Gallo: Yes, but again I want you to remember that in the history of
medicine no one has had to explain the detailed molecular and cellular
pathogenesis [disease causation and progression] before concluding and
agent causes the disease. To this day, no one knows how polio causes polio.
SPIN: Isn't Duesberg right when he says the body actually manufactures
many more T4-cells every day than the virus could possibly kill?
Gallo: No, Duesberg is wrong. You don't repopulate. He doesn't know
what he is talking about. Nobody has kinetics like that in humans yet.
SPIN: You mean it is not, as Duesberg asserts, standard knowledge that
in adults, T-cells regenerate at a certain rate?
Gallo: No, of course not. No one knows the rate of repopulation of T4-cells
in an adult., because by the time you are an adult you have almost no thymus
[the "T" in T-cell] gland left. You may not have any repopulation
of T4-cells. No one has a good answer to that question. If he knows the
kinetic production of T4-cells, fine, I tell you the T-cell immunologists
that I have talked to don't know the answer.

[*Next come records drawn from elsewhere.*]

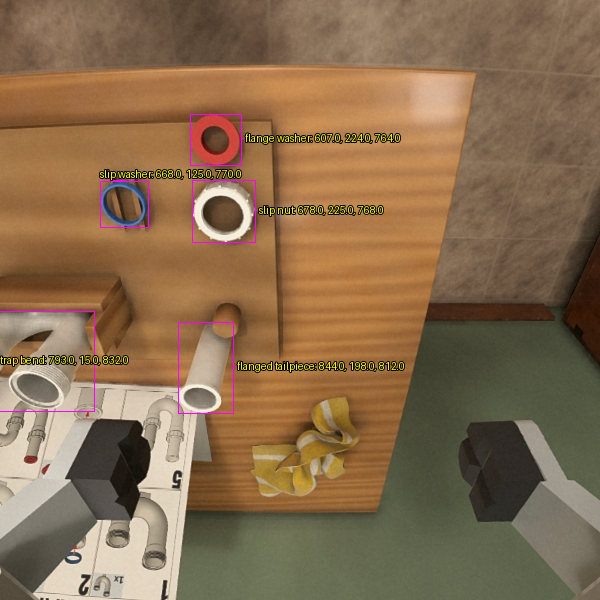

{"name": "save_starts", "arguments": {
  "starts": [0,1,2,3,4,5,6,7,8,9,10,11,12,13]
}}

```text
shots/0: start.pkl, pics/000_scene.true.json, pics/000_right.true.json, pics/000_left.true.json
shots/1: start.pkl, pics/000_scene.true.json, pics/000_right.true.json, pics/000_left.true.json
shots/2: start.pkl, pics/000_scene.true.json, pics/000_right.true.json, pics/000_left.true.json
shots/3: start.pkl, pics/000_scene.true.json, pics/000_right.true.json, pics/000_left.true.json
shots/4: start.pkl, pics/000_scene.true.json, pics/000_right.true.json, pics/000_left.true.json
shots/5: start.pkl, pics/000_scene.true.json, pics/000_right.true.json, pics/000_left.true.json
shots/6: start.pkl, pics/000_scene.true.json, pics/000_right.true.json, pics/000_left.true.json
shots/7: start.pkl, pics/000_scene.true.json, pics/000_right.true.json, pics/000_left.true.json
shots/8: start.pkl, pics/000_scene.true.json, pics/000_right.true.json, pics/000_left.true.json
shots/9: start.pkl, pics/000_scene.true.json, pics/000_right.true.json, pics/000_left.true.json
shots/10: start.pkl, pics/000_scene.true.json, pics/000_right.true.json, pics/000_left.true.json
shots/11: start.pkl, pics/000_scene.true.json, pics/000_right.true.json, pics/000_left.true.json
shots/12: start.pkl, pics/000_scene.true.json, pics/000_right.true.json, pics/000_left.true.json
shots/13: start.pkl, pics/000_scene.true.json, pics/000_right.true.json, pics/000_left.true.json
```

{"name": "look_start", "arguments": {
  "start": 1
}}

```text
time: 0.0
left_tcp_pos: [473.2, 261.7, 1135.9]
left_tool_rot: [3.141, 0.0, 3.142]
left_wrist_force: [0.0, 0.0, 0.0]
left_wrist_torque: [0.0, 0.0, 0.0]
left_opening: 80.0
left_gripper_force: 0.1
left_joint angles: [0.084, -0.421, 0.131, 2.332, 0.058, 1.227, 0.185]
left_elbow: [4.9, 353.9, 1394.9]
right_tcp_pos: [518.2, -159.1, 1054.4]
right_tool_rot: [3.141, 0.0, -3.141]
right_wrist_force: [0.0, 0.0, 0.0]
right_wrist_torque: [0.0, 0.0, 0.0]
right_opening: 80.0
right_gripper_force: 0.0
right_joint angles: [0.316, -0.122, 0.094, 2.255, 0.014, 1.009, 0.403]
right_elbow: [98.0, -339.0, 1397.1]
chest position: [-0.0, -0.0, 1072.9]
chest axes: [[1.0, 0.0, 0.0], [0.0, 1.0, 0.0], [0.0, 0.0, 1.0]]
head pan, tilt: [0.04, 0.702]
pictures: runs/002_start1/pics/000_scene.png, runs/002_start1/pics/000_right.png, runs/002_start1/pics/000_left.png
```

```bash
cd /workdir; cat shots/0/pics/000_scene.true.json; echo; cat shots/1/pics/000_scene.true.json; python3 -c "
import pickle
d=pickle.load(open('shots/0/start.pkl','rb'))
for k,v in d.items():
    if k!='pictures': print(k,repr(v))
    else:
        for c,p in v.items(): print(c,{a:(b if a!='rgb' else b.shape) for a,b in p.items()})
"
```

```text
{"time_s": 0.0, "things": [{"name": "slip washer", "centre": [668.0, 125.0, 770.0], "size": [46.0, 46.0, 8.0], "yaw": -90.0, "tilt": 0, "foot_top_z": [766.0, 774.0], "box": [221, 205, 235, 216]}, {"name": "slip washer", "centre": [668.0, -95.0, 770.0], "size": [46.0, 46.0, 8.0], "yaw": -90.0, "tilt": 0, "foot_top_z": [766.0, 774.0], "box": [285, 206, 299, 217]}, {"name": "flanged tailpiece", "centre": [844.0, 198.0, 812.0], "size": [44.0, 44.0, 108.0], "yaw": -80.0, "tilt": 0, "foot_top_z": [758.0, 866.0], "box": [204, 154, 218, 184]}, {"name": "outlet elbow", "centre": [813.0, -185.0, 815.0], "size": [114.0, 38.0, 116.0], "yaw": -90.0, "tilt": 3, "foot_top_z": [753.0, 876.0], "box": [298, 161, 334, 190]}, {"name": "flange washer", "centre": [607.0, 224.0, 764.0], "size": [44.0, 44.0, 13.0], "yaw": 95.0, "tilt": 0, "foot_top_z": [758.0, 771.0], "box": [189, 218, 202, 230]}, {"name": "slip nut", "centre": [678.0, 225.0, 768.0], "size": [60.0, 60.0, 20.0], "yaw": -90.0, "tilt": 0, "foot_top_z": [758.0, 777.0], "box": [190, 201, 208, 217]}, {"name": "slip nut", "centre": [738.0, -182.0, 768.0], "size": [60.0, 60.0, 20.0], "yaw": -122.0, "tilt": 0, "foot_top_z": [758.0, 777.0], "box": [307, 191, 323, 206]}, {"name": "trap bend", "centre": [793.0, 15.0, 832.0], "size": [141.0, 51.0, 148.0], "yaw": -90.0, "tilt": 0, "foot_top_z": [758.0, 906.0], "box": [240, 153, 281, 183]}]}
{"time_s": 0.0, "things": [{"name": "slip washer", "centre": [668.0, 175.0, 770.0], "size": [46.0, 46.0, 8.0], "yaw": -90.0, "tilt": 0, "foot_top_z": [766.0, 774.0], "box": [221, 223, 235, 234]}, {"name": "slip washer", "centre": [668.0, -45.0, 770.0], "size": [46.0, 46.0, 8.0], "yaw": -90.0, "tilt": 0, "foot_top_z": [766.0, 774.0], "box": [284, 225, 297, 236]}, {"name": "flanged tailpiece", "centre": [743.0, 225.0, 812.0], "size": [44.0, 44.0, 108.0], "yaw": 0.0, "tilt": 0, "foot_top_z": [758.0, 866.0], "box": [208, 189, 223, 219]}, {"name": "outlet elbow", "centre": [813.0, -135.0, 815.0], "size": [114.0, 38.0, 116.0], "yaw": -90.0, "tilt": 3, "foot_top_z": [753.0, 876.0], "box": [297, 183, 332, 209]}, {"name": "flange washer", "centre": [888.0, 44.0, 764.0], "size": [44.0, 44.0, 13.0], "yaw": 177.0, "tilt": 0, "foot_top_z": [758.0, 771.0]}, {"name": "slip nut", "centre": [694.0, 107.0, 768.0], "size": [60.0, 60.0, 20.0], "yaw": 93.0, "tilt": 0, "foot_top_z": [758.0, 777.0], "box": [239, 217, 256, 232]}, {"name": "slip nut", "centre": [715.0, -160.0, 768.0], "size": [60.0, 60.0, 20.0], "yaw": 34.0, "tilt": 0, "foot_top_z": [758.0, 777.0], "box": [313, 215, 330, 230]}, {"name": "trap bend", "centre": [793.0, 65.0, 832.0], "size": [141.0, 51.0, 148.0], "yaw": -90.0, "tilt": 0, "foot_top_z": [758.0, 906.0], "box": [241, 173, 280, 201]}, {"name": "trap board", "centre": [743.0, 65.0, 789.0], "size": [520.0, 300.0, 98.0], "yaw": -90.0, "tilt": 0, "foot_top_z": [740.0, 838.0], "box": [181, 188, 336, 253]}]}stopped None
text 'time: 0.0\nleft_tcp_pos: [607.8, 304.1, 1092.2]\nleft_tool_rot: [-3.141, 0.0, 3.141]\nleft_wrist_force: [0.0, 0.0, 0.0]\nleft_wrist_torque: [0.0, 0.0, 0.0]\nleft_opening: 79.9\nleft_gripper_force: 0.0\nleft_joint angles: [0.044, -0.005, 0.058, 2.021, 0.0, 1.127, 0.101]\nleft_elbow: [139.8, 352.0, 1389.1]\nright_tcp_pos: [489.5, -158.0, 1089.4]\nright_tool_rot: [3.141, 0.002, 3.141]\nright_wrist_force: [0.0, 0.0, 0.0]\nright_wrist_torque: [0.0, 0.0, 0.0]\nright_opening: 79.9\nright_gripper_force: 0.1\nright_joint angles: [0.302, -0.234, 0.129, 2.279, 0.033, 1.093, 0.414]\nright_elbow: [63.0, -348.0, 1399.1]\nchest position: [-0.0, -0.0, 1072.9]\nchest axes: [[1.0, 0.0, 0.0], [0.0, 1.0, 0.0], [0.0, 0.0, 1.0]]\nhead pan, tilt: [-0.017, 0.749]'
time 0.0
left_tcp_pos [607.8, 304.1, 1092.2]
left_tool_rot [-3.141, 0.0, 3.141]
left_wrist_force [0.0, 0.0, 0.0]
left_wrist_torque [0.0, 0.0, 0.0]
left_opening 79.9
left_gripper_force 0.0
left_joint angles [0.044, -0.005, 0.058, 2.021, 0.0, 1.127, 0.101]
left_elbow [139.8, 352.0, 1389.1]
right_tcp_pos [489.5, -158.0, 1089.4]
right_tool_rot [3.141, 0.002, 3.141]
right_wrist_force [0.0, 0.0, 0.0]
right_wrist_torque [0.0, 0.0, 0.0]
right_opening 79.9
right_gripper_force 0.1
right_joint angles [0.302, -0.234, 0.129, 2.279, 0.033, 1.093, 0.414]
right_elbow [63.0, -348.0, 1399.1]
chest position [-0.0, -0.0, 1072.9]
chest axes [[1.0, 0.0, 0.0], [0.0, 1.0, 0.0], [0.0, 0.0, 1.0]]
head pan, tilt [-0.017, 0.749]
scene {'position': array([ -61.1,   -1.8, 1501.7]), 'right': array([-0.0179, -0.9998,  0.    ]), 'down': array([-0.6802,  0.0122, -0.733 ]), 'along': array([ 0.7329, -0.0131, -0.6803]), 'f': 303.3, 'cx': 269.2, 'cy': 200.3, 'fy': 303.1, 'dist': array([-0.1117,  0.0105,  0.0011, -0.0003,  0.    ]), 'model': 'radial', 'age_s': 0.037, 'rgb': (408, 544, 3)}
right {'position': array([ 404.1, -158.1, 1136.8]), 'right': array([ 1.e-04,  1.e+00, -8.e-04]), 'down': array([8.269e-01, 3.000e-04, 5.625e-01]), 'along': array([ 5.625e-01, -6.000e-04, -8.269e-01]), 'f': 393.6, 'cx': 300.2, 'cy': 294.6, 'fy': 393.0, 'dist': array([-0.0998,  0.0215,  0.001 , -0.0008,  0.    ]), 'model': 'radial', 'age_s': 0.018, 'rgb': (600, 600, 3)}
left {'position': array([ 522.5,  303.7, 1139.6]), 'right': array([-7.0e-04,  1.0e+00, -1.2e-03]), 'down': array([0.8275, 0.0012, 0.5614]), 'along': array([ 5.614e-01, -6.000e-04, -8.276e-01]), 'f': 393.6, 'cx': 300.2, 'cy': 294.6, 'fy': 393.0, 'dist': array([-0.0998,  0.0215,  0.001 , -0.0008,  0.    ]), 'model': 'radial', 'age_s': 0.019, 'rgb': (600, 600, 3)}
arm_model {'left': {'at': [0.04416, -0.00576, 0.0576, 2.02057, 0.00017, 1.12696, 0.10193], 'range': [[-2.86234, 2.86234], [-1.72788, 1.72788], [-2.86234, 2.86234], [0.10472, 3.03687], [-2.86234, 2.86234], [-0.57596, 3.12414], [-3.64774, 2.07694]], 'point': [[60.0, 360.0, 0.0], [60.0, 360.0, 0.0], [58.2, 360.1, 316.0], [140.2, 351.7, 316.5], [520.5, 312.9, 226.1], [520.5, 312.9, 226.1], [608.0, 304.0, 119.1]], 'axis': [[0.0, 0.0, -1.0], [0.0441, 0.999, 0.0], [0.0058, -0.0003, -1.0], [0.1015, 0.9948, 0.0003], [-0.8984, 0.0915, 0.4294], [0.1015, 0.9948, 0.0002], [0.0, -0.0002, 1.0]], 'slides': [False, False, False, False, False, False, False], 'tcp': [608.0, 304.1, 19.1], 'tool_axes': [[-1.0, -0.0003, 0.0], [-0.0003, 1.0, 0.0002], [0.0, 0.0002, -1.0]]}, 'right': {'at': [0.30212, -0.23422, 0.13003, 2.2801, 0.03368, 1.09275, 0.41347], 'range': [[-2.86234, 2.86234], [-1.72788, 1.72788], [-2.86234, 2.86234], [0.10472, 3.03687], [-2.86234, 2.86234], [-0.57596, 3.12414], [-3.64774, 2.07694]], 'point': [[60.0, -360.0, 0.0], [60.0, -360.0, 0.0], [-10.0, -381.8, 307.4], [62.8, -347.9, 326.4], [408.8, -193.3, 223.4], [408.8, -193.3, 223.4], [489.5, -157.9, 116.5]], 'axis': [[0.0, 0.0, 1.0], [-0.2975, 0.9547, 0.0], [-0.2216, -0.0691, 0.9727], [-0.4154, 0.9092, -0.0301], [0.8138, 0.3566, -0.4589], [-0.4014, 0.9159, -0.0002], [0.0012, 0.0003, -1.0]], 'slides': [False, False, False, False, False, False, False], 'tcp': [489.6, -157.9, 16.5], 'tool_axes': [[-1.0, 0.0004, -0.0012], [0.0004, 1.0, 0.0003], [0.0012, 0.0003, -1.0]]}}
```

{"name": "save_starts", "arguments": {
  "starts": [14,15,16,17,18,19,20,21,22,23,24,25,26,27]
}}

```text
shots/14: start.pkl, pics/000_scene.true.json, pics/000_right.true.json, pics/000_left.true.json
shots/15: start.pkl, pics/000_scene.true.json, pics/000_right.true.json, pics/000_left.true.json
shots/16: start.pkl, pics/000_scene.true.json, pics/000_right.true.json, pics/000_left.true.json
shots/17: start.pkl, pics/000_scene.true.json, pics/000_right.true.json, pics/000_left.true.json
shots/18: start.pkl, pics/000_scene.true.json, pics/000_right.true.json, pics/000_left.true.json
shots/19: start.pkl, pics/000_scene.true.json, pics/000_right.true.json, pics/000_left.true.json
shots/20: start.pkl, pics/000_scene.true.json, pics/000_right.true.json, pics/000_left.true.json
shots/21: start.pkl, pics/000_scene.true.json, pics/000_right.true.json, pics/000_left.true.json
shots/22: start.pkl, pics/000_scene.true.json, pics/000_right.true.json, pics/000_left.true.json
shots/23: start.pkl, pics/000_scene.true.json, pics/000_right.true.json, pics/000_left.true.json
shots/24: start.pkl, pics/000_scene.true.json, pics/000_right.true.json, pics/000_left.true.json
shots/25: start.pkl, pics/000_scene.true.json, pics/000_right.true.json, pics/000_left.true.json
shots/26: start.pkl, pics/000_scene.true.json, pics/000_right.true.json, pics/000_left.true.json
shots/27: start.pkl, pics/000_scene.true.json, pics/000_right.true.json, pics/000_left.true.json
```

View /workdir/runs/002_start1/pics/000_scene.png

[Ed. note: The acknowledged authority in the field is Jonathan Sprent
at the Scripps Clinic and Research Foundation, in California. Duesberg
reports that in a paper in B and T Cells in Immune Regulation, Sprent
estimates the renewal rate of T-cells in human adults at about 50 percent
per month.]
SPIN: With an estimated 1.5 million HIV-positives in this country, we
still have only just over 80,000 AIDS cases in eight years - doesn't that
begin to seem low?
Gallo: No. It's a long-latency virus. All the retroviruses that infect
naturally have long latencies. A disease can take years to occur. We have
lots of things that take a long time. I hope that things will happen more
on the side you imply - that not many of these people get AIDS.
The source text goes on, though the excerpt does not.